6. During the current year, Mann, an unmarried U.S. citizen, made a $5,000 cash gift to an only child and also paid $25,000 in tuition expenses directly to a grandchild's university on the grandchild's behalf. Mann made no other lifetime transfers. Assume that the gift tax annual exclusion is $15,000. For gift tax purposes, what was Mann's taxable gift?

7. Steve and Kay Briar, U.S. citizens, were married for the entire 2019 calendar year. In 2019, Steve gave a $32,000 cash gift to his sister. The Briars made no other gifts in 2019. They each signed a timely election to treat the $32,000 gift as made one-half by each spouse. Disregarding the applicable credit and estate tax consequences, what amount of the 2019 gift is taxable to the Briars?

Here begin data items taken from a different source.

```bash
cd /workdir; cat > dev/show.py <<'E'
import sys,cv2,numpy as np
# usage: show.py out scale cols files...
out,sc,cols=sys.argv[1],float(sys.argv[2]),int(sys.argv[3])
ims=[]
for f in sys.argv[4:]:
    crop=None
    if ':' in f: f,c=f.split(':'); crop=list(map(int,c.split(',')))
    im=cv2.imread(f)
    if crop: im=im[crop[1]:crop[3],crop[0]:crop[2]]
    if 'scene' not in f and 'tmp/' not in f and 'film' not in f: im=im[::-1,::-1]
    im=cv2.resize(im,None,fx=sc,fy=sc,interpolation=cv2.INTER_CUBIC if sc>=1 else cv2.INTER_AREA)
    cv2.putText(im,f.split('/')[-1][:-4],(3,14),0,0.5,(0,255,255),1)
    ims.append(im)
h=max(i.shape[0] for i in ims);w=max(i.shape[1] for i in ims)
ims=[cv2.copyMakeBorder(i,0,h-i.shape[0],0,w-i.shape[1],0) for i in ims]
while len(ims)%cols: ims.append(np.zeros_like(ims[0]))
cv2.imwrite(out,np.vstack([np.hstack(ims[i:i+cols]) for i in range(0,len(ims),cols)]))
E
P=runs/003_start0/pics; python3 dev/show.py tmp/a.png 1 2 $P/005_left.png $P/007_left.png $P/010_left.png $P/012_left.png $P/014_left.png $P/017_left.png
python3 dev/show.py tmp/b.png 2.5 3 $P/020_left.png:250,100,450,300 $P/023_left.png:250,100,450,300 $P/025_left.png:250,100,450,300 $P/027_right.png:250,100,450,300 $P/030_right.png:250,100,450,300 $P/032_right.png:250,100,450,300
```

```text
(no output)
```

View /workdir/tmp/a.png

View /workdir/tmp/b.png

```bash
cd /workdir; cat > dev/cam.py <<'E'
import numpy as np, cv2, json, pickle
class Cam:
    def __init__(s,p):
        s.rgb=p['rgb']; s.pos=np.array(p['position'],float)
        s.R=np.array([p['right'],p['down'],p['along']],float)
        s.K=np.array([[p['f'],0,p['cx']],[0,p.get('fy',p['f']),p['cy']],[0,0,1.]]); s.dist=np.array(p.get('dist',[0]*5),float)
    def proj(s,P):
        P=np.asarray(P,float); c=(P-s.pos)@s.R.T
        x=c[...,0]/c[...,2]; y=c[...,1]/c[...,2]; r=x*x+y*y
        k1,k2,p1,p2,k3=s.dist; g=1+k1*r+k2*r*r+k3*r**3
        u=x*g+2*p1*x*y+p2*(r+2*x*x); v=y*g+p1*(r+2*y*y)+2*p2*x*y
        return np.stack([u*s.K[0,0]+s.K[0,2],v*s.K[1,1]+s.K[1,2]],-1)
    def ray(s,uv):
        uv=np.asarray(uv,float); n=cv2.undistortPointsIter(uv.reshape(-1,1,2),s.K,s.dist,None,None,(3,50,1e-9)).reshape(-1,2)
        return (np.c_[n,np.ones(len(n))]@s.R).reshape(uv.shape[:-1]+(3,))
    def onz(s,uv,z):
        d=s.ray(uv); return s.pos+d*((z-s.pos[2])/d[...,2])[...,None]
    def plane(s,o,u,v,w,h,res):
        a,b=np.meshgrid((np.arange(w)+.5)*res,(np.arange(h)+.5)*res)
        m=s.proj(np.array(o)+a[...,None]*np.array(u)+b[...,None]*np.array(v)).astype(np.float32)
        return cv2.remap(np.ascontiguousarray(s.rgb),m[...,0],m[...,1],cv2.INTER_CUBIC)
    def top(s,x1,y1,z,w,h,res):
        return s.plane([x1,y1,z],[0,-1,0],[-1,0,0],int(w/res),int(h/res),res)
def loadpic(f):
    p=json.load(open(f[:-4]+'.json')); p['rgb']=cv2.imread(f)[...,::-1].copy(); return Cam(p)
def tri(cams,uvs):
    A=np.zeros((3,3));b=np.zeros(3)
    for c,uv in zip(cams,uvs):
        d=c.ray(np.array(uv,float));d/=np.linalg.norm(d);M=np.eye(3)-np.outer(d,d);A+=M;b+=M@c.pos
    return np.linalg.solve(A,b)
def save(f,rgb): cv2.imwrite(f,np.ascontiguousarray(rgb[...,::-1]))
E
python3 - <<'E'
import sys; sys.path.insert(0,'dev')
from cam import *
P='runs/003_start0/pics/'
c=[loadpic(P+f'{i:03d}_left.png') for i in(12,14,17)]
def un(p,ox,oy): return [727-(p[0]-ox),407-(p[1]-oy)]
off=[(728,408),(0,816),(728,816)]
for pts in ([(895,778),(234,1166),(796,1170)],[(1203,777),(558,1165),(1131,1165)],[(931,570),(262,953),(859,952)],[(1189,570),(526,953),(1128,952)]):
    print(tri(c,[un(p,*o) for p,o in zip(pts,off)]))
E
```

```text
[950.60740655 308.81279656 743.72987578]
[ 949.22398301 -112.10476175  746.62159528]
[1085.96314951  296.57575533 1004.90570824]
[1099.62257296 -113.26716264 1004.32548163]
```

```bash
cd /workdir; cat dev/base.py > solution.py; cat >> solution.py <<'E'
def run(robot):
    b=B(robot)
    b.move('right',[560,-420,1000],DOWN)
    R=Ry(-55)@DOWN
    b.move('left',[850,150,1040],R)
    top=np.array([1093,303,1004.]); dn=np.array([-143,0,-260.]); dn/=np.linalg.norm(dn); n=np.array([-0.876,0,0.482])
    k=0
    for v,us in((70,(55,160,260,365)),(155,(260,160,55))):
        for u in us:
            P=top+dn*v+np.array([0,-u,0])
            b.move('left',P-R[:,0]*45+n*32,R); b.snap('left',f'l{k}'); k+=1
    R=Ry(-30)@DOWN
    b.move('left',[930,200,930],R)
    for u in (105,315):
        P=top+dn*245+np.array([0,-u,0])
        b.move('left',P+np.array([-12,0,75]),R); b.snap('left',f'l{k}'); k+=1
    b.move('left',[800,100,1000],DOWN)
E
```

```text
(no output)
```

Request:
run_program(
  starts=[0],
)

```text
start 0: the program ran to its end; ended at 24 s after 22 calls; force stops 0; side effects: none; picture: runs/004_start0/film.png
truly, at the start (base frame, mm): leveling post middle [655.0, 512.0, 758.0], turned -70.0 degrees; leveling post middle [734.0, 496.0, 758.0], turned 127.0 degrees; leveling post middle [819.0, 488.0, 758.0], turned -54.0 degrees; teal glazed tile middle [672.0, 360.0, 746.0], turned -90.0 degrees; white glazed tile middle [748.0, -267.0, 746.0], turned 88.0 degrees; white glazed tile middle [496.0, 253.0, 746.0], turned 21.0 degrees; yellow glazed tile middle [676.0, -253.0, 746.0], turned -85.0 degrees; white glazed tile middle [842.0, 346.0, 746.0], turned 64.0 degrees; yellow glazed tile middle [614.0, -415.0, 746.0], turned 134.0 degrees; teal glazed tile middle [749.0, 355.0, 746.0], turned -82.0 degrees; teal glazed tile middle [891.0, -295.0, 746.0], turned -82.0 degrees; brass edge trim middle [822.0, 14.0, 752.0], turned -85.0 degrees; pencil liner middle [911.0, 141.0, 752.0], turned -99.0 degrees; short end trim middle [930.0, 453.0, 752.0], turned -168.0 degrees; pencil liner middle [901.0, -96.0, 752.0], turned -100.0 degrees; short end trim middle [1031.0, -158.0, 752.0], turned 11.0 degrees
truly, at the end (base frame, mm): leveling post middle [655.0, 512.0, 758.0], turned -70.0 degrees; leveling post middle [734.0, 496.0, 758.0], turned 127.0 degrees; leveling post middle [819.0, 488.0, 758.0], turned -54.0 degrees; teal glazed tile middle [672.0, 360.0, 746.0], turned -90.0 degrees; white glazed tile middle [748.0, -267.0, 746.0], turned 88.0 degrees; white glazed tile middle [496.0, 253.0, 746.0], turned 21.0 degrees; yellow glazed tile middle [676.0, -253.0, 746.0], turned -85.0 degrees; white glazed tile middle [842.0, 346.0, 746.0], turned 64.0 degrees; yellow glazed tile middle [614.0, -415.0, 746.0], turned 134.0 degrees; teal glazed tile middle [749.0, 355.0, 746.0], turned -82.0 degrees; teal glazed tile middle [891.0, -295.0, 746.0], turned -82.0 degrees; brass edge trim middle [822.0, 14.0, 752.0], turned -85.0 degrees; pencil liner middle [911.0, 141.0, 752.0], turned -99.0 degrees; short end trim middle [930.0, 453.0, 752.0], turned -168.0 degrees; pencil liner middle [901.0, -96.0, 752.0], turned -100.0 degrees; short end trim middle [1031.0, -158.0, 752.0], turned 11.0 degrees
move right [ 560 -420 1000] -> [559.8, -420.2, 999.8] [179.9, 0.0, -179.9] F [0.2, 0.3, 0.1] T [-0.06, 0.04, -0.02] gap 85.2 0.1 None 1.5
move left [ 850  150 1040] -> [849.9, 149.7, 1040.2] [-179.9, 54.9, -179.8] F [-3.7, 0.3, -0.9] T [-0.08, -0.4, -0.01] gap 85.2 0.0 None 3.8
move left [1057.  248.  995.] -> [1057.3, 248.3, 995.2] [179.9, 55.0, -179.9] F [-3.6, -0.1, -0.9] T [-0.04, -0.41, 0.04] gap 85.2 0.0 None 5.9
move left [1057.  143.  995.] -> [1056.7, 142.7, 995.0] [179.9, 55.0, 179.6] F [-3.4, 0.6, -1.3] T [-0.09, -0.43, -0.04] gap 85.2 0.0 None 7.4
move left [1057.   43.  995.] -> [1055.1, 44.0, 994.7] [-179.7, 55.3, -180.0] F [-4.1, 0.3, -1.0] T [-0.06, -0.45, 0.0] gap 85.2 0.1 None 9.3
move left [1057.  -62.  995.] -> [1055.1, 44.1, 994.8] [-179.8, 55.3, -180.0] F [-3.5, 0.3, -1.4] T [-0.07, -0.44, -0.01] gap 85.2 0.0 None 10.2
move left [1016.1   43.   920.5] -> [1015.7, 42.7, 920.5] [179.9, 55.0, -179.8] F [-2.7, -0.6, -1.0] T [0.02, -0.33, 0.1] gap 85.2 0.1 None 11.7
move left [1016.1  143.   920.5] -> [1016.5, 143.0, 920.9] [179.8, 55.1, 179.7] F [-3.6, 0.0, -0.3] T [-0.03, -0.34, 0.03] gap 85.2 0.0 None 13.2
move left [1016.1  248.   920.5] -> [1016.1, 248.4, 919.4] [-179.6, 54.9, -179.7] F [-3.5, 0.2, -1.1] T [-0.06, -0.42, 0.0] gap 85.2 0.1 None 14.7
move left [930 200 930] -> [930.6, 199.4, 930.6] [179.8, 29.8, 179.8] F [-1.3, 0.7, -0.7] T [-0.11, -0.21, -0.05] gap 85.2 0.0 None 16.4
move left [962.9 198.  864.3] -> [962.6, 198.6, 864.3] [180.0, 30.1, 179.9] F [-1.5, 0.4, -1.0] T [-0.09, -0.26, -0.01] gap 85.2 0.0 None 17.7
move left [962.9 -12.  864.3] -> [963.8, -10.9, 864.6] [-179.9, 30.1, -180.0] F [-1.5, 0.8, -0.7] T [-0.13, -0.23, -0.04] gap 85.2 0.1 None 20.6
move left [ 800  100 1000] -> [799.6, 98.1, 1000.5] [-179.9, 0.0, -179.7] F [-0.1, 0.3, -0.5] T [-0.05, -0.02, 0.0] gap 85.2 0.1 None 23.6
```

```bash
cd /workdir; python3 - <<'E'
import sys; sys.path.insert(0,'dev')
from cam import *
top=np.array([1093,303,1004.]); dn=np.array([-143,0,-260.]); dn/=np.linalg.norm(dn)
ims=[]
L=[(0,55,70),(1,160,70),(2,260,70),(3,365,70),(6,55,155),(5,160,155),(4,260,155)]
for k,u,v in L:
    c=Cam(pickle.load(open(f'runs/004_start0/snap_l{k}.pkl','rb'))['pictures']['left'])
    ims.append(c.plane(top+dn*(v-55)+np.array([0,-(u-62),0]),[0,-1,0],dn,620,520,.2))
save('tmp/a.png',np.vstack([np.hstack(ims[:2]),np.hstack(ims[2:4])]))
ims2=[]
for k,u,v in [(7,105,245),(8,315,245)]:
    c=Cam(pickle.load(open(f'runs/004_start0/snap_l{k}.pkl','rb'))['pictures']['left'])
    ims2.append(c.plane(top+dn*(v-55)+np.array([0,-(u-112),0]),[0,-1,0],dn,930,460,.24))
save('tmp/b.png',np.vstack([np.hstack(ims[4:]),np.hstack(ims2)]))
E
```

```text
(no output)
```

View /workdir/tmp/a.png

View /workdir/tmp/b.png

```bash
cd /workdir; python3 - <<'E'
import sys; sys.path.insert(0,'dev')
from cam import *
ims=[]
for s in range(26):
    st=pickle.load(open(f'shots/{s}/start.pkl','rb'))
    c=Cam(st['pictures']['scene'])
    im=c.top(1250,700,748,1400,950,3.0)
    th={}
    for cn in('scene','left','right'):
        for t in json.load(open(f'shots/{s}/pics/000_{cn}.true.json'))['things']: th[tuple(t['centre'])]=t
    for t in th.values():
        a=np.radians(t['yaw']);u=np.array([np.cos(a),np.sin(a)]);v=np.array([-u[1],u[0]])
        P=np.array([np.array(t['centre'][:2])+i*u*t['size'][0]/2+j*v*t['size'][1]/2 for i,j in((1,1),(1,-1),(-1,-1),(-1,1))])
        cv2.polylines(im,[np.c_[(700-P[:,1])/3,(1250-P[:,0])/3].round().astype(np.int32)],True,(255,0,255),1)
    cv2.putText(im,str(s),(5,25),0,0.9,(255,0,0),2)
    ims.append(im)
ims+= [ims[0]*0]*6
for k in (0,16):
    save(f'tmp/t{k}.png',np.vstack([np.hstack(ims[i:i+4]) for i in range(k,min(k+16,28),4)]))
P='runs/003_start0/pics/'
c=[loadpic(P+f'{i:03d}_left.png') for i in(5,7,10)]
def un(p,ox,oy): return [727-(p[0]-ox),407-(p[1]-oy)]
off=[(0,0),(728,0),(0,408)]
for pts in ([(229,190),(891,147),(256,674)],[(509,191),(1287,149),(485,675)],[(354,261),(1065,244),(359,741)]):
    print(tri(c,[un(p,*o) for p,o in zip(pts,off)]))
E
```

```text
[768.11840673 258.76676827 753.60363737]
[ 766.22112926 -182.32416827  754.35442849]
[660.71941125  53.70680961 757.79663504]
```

8. The value of a life insurance policy owned by a decedent on the life of someone other than the decedent has to be included in the decedent's gross estate.

True or False

9. If a decedent possessed a power to appoint property to his adult children, the value of property subject to the power has to be included in the decedent's gross estate. True or False

10. John Aalto died on April 2, 2011. The amount of his gross estate was $3,000,000, the amount of his estate's allowable deductions was $750,000, and the amount of his adjusted taxable gifts was $300,000. What is the amount of his estate's tentative tax?

11. Provide 2 benefits for keeping property out of probate.

12. What is unified credit and what is the 2020 maximum unified credit.

13. The Alto Family Trust has the following income and expenses:

Interest income $8,000

Tax-exempt income $6,000

Capital gain income is $4,000.

Fiduciaries fee $2,000

The trust agreement allocates fiduciaries fees to trust income. Capital gains are allocated to trust corpus. Accounting income is distributed to Sue, the sole beneficiary, at the end of the year. What is taxable income?